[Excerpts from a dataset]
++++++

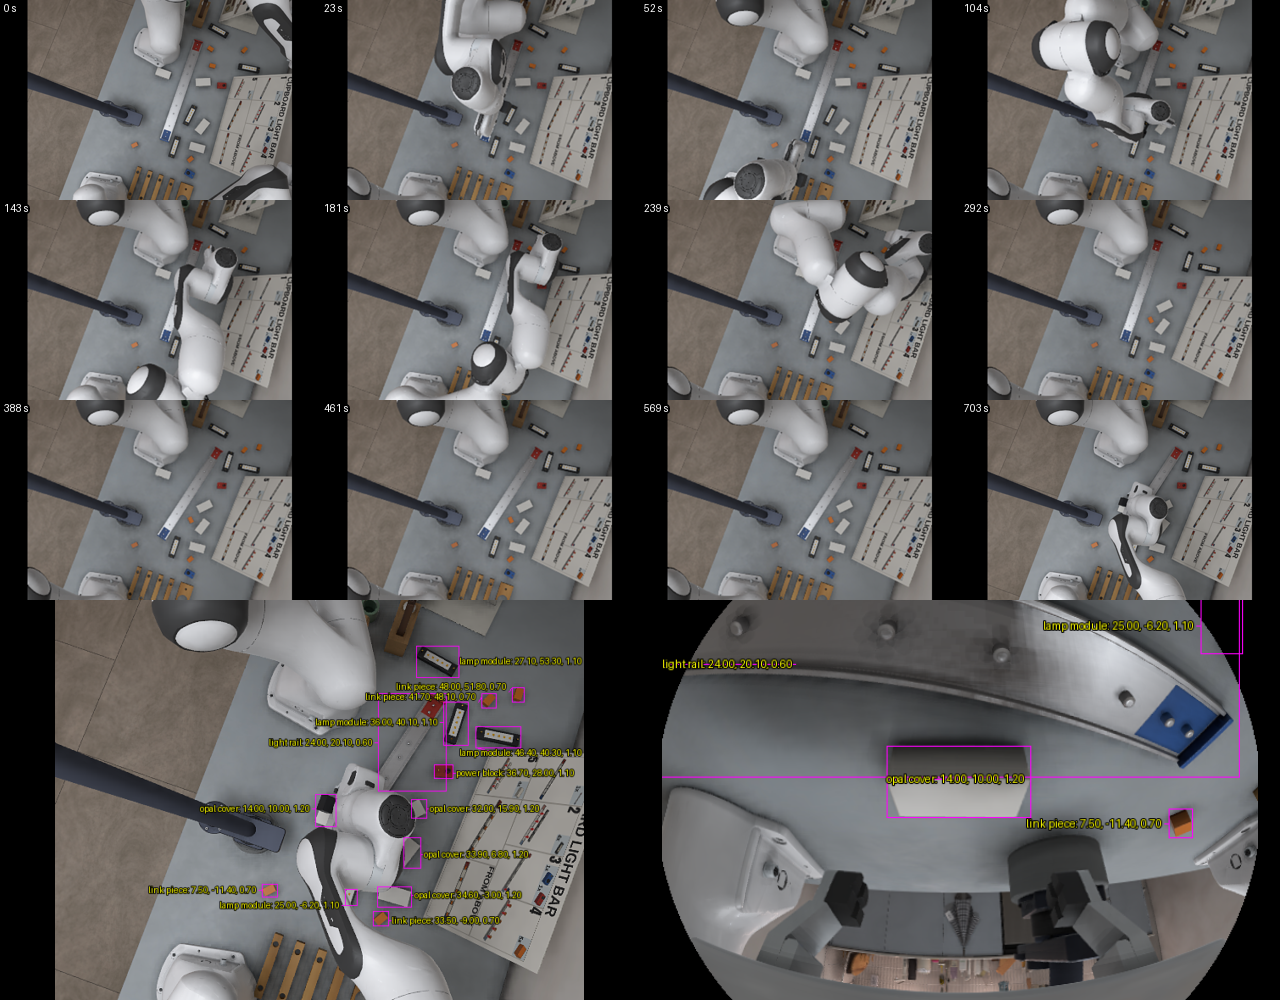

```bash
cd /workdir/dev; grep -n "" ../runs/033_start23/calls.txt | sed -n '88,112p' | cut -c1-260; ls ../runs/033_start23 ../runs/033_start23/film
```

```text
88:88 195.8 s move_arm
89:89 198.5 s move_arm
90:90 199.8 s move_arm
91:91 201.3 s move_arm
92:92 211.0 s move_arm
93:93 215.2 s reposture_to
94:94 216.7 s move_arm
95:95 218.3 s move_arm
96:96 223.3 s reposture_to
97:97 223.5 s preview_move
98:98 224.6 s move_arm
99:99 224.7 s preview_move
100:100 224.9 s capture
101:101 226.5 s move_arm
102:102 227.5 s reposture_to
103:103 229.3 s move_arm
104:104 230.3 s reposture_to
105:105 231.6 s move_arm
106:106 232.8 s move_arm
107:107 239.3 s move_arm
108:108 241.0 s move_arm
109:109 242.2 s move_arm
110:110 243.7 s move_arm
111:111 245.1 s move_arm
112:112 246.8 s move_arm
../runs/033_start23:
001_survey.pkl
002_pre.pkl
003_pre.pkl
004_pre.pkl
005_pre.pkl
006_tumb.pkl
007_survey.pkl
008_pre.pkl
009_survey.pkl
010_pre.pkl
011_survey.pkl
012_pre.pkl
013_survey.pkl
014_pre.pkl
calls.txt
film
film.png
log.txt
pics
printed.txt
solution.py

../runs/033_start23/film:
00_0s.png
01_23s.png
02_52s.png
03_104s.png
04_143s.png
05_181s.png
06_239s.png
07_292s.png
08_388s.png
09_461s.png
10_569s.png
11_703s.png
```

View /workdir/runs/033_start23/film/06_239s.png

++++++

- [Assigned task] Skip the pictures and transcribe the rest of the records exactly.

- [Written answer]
```bash
cd /workdir/dev; grep -n "" ../runs/033_start23/calls.txt | sed -n '88,112p' | cut -c1-260; ls ../runs/033_start23 ../runs/033_start23/film
```

```text
88:88 195.8 s move_arm
89:89 198.5 s move_arm
90:90 199.8 s move_arm
91:91 201.3 s move_arm
92:92 211.0 s move_arm
93:93 215.2 s reposture_to
94:94 216.7 s move_arm
95:95 218.3 s move_arm
96:96 223.3 s reposture_to
97:97 223.5 s preview_move
98:98 224.6 s move_arm
99:99 224.7 s preview_move
100:100 224.9 s capture
101:101 226.5 s move_arm
102:102 227.5 s reposture_to
103:103 229.3 s move_arm
104:104 230.3 s reposture_to
105:105 231.6 s move_arm
106:106 232.8 s move_arm
107:107 239.3 s move_arm
108:108 241.0 s move_arm
109:109 242.2 s move_arm
110:110 243.7 s move_arm
111:111 245.1 s move_arm
112:112 246.8 s move_arm
../runs/033_start23:
001_survey.pkl
002_pre.pkl
003_pre.pkl
004_pre.pkl
005_pre.pkl
006_tumb.pkl
007_survey.pkl
008_pre.pkl
009_survey.pkl
010_pre.pkl
011_survey.pkl
012_pre.pkl
013_survey.pkl
014_pre.pkl
calls.txt
film
film.png
log.txt
pics
printed.txt
solution.py

../runs/033_start23/film:
00_0s.png
01_23s.png
02_52s.png
03_104s.png
04_143s.png
05_181s.png
06_239s.png
07_292s.png
08_388s.png
09_461s.png
10_569s.png
11_703s.png
```

View /workdir/runs/033_start23/film/06_239s.png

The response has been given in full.